Wednesday, July 13, 2011

Dropping Anchor

I have been at site for three months now, and though I am still struggling to find my niche here, I have carved out a bit of a schedule which has helped me keep sane, and avoid the common temptation of new volunteers to ensconce themselves in their rooms reading book after book until they have left a pile of novels in their wake. 

Nicaragua seems to wake up at around 5:30 am, at least that is when the chickens outside my room begin clucking and I can hear abuela splashing water around to start cooking and cleaning.  I usually, with a kind of futile stubbornness, stay in bed until around six, telling myself that I might be able to sleep for a bit longer, but by that time my host family is pounding out tortillas, blue smoke from the cooking fire is drifting through the crack between the wall and ceiling of my room, and there is no reason for me to pretend that I will sleep anymore.

A little before eight I set out for the health center, greeting the people I know, ignoring the catcalls, and avoiding the many puddles of mud.  When I arrive at the health center there is always a huge group of people waiting for appointments, which makes it difficult to give educational talks to them since I inevitably end up yelling across the waiting area to be heard.

Then I play this game I call "Keep busy, or Fake it."  It involves sitting in my shared office and either preparing materials for charlas or reading one of the many Peace Corps books on how to be an effective volunteer.  Sometimes I write out a blog entry in my notebook to type out later in a cybercafé...just an example.  This game does serve a purpose though, as I am visible to the staff and patients, so they know me better and are more willing to work with me.  As I start to involve myself in more projects though, I am spending less time there pretending to work, and more time out in the community actually working.

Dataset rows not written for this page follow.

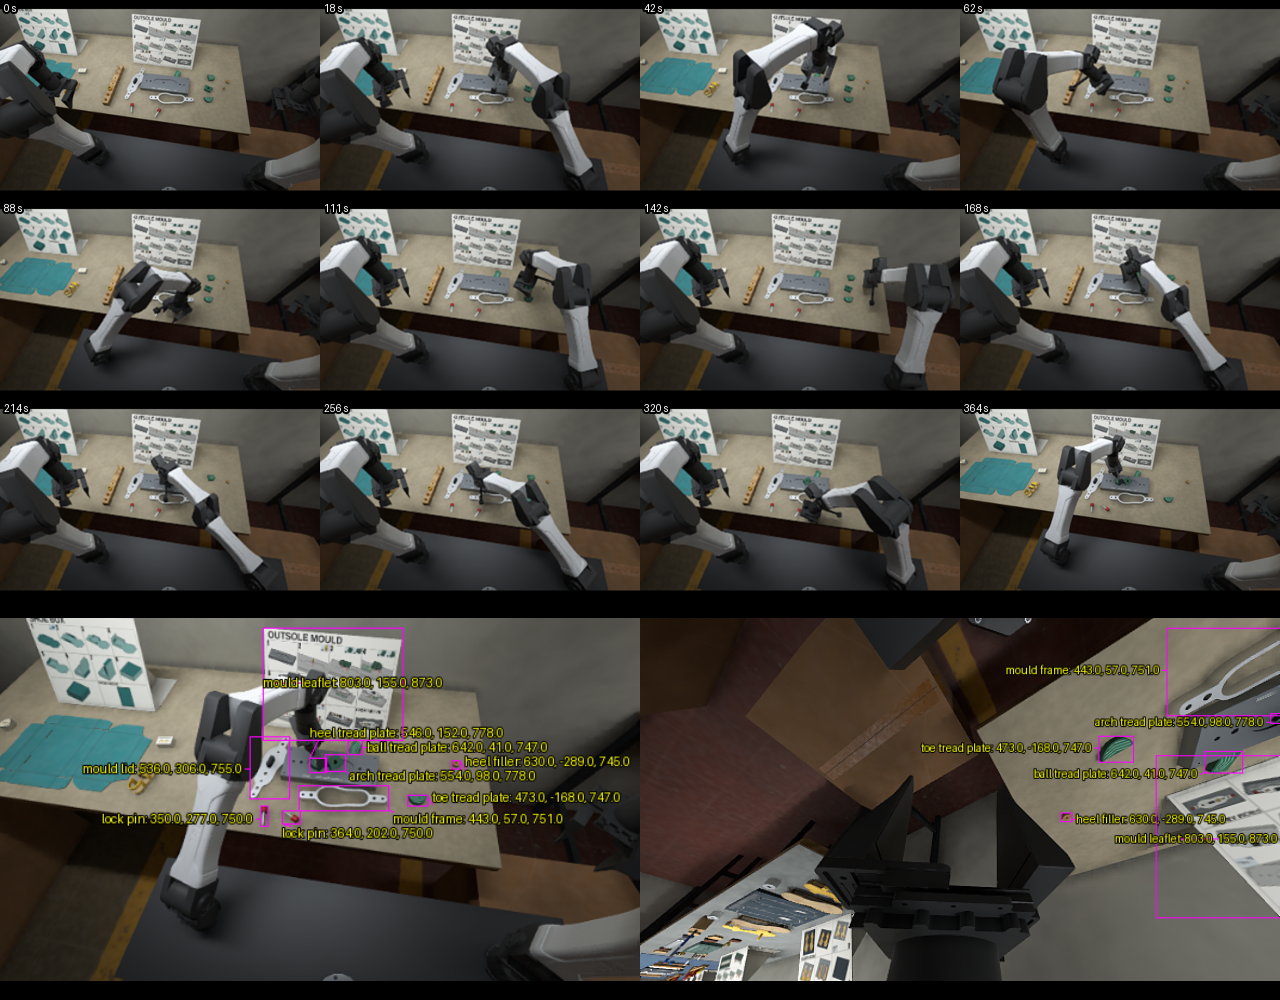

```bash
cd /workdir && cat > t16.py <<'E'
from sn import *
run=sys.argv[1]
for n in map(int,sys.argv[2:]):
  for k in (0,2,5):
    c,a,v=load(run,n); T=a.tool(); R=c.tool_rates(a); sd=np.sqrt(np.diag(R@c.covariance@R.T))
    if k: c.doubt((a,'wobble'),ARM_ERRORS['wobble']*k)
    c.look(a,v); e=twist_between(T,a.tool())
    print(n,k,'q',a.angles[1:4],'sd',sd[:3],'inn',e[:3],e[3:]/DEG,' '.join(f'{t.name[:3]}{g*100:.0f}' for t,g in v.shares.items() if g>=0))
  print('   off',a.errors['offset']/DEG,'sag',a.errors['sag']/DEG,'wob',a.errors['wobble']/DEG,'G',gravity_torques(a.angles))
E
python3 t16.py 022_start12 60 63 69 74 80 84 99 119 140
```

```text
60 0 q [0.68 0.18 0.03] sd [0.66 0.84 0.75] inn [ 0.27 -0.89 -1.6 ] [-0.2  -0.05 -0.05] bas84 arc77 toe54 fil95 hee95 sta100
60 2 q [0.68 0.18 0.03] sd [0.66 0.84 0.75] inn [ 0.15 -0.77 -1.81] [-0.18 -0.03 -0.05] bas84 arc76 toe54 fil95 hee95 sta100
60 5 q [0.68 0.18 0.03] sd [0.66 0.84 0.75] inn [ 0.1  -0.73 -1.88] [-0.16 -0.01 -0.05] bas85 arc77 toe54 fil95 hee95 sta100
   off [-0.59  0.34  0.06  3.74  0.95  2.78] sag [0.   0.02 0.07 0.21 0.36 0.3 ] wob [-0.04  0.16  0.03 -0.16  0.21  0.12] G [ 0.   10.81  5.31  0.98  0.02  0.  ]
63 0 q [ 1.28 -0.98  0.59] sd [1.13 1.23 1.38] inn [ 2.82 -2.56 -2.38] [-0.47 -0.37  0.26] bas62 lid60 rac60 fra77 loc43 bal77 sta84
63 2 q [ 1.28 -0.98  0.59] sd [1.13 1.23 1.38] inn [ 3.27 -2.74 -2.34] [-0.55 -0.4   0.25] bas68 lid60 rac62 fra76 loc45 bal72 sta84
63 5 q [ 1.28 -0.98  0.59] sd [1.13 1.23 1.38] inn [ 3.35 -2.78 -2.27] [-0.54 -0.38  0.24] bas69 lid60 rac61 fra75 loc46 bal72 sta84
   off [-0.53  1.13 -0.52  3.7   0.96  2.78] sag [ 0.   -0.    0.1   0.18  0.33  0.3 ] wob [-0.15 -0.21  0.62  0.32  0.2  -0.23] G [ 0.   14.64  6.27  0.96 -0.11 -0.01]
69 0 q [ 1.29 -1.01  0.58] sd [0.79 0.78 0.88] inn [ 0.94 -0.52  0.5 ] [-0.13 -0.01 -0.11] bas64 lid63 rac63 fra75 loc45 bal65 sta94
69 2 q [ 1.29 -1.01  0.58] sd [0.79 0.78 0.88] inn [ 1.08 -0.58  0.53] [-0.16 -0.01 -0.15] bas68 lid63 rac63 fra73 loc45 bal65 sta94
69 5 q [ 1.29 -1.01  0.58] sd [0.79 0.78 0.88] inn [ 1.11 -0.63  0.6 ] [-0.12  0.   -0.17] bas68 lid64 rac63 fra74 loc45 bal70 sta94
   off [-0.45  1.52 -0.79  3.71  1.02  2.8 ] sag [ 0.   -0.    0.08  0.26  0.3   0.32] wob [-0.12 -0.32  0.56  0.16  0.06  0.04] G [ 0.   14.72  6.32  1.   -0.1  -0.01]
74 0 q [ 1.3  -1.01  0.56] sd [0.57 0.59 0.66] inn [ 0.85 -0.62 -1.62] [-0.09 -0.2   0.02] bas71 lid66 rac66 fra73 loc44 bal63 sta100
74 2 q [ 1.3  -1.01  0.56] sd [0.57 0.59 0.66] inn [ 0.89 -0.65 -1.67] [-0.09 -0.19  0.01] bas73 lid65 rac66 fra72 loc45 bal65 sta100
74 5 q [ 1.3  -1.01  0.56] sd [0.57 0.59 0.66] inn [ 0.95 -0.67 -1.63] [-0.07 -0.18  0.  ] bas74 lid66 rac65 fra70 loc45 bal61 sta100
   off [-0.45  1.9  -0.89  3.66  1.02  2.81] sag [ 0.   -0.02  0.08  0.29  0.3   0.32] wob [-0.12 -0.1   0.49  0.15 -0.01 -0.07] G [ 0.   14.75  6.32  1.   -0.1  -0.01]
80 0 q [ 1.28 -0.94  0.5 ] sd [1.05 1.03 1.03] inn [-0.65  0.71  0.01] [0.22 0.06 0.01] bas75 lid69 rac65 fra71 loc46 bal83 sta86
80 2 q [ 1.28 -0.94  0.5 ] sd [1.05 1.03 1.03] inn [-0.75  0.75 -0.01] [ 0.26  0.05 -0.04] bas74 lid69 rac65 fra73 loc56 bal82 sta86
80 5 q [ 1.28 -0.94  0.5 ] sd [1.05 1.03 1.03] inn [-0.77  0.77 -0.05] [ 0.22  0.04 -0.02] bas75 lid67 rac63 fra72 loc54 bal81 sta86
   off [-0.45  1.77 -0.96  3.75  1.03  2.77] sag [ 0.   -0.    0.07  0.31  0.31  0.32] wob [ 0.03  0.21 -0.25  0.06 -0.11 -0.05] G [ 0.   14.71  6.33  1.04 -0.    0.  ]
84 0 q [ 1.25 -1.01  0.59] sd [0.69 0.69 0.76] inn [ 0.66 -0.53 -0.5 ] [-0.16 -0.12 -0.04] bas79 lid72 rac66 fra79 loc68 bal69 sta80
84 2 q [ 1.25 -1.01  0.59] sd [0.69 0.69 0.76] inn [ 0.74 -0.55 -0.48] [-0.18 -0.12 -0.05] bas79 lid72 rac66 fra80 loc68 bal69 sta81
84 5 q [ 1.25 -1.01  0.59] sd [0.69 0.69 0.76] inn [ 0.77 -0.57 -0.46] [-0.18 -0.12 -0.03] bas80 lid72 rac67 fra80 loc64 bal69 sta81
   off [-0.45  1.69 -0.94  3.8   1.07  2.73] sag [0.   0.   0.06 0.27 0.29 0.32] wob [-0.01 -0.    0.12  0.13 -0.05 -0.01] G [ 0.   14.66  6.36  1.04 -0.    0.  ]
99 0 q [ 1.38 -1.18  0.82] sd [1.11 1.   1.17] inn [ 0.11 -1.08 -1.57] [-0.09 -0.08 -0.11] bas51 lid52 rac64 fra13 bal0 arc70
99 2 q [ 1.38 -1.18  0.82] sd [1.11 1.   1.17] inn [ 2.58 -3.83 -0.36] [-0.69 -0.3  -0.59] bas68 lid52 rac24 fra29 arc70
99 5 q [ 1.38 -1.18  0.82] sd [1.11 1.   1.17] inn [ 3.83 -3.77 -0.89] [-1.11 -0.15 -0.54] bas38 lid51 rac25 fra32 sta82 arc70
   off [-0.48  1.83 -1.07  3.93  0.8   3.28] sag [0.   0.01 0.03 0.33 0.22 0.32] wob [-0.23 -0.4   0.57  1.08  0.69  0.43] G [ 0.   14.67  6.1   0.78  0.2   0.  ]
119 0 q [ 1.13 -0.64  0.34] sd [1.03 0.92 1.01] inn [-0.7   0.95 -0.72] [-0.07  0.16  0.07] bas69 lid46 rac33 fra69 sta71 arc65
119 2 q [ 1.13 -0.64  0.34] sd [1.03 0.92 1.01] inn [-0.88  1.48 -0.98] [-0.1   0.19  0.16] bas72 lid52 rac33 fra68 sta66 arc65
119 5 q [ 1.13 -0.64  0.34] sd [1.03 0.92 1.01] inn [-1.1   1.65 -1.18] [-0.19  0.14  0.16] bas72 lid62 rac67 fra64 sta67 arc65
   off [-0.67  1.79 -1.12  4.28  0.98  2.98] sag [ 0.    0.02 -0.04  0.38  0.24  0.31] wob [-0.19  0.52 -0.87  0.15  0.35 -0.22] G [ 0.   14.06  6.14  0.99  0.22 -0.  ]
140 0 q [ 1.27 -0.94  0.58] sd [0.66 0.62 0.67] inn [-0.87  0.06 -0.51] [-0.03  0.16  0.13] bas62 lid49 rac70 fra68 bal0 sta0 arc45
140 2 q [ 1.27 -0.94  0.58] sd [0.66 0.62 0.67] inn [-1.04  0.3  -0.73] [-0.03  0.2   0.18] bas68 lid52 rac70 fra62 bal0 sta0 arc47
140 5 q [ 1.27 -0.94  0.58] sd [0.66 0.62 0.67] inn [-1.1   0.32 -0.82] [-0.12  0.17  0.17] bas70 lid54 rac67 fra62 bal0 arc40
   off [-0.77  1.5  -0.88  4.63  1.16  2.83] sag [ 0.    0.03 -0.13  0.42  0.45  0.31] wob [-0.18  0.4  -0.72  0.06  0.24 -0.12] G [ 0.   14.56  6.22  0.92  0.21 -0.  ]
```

After lunch, and after I have sweat to an unprofessional degree in the tropical heat, I head to the Casa Materna to hang out with perhaps my favorite people in site-the pregnant ladies.  I really do enjoy spending time with them as it is time to just sit and chat with the women.  I often give little talks on nutrition or breastfeeding, and lately I´ve been trying to teach them how to crochet, but most of the time we just sit there enjoying the company and teasing each other.  One of the doctors at the health center said to me once that he liked to go over to the Casa Materna to joke around with the women, and, more often, have them make fun of him, because there is nothing more beautiful than a laughing pregnant woman.  When he said it I thought he might be right; it really is wonderful to see a woman, one hand on her back, one on her baby belly, laughing happily.  I think that is why I enjoy my afternoons so much, the woman in the Casa Materna don´t seem to be as shy as in other regions of Nicaragua, and we are able to laugh together, which is a beautiful thing.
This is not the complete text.